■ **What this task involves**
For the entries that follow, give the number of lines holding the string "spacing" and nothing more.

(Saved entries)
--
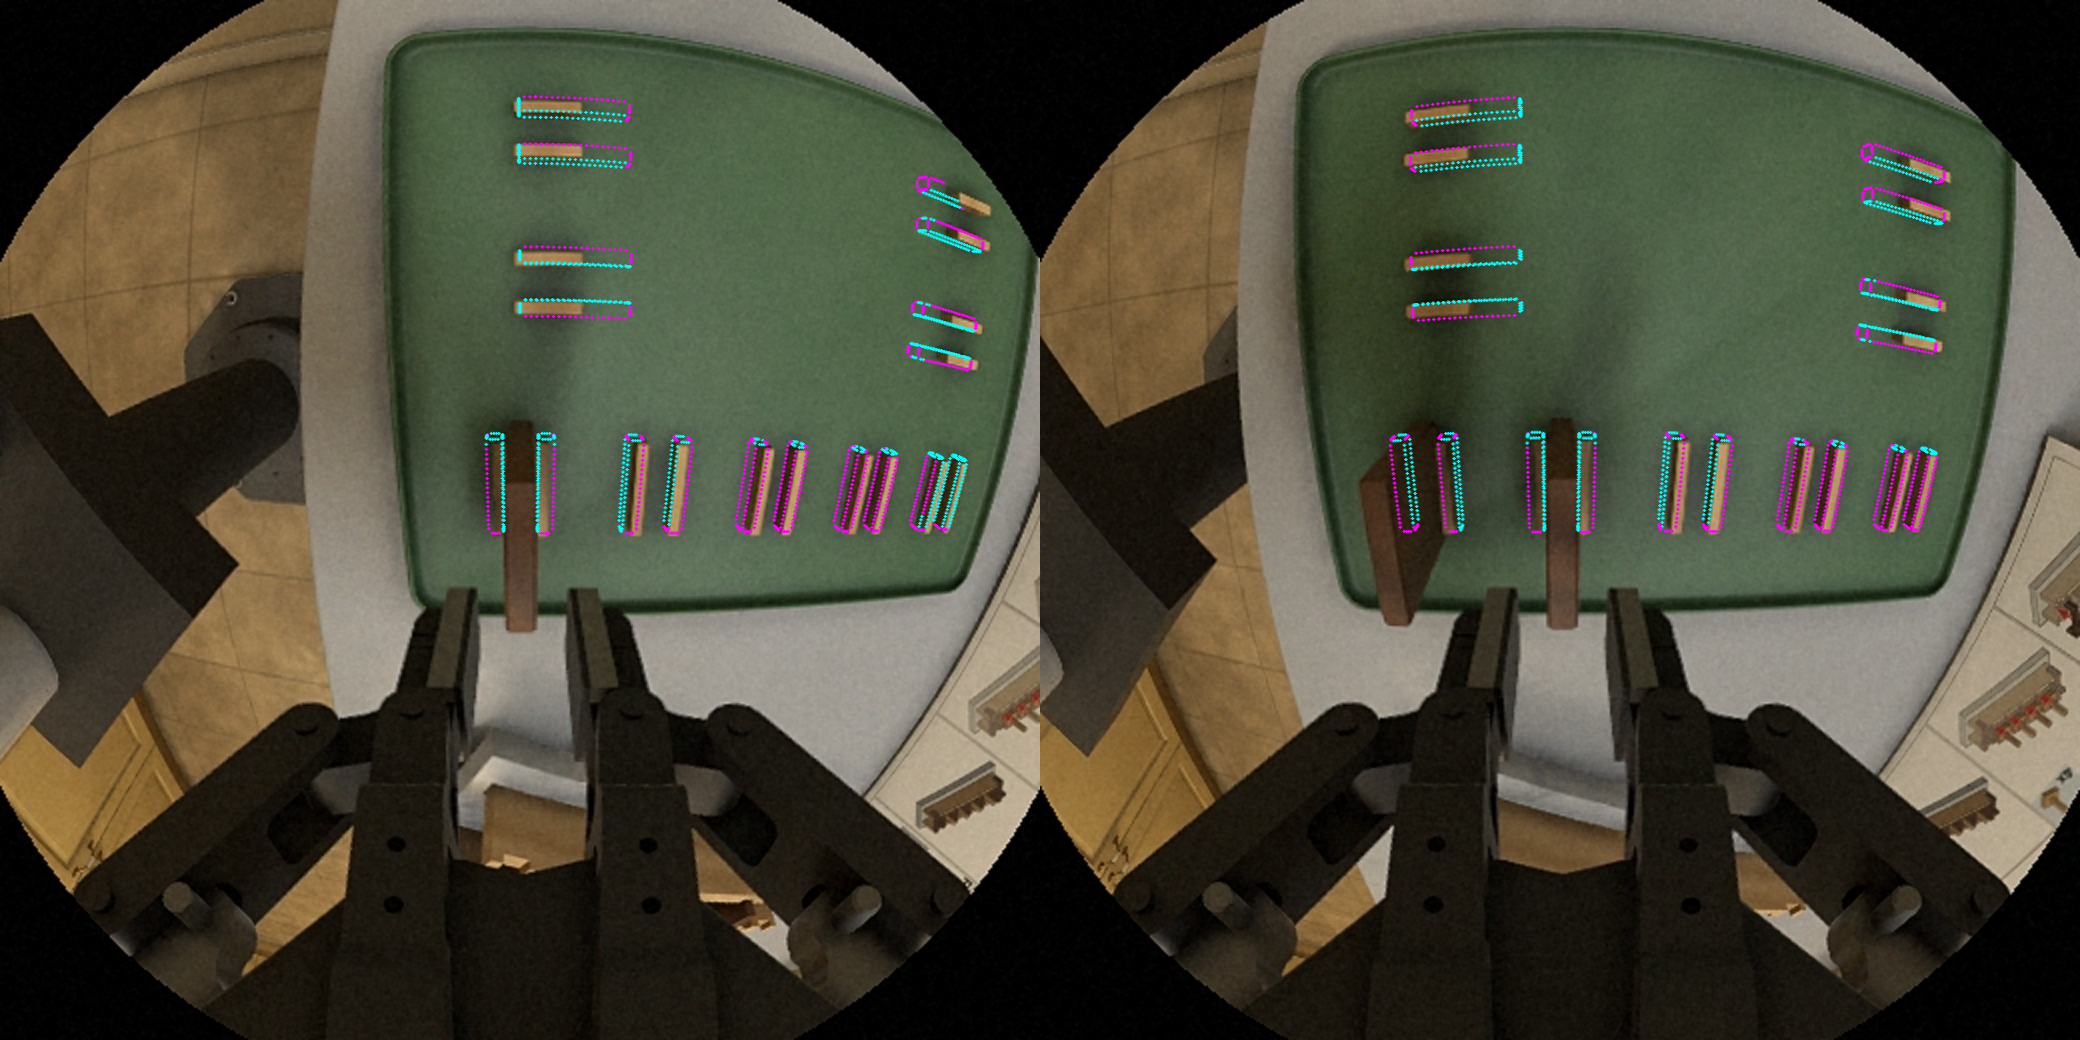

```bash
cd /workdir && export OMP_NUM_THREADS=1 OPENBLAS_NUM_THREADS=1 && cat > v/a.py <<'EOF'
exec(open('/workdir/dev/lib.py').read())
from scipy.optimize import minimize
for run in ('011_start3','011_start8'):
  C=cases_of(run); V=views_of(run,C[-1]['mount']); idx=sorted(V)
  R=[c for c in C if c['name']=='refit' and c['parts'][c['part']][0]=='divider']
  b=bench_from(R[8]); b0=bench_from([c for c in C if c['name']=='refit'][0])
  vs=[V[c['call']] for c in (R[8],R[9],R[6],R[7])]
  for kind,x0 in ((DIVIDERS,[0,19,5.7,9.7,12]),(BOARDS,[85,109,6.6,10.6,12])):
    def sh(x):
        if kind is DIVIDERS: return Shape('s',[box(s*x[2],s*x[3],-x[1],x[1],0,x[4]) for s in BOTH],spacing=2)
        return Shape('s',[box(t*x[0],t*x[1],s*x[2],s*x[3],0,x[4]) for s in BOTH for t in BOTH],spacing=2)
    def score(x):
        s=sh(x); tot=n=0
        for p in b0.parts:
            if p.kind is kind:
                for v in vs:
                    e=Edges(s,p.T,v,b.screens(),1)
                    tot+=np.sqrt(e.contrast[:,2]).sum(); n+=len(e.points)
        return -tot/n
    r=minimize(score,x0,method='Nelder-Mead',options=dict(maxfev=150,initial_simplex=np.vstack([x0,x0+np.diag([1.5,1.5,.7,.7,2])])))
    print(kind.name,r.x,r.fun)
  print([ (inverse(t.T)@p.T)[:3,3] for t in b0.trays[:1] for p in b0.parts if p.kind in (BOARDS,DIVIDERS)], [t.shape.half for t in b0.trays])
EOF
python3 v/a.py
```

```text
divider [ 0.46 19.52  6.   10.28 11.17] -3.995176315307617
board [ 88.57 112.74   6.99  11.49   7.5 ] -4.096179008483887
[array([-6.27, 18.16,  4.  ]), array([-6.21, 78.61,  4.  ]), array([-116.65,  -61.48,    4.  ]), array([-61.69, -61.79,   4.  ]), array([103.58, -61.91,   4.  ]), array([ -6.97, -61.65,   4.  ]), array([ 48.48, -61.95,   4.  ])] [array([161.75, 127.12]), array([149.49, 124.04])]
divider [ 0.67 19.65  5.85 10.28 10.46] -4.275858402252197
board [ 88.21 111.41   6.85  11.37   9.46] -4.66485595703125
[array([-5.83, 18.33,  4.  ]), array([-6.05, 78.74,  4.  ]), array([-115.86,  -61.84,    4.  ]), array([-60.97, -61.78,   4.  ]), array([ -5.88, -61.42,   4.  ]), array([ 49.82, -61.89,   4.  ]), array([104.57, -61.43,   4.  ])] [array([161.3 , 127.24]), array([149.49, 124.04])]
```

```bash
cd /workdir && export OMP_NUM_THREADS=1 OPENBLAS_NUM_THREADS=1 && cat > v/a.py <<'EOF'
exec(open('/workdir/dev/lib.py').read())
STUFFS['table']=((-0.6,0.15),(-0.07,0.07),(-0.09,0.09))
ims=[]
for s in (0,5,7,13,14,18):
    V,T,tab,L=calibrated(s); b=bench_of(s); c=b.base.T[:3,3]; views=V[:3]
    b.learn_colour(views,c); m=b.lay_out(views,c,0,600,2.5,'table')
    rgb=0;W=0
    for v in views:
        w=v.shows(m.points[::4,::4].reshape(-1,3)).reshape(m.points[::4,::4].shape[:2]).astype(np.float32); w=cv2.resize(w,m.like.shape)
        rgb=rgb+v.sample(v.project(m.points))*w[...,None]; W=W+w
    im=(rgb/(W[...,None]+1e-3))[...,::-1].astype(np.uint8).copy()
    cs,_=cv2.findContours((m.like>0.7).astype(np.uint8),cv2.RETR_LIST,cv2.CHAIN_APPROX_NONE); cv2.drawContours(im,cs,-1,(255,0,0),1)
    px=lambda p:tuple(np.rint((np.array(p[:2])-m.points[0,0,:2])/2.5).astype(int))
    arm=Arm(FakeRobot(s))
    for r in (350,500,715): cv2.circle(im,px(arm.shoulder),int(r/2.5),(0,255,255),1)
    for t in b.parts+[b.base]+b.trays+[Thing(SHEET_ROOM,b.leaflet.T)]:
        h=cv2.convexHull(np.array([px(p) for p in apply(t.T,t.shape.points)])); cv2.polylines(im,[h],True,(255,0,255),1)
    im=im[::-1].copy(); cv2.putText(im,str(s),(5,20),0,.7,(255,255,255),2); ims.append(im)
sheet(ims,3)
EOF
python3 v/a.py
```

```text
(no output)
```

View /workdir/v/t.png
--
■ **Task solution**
2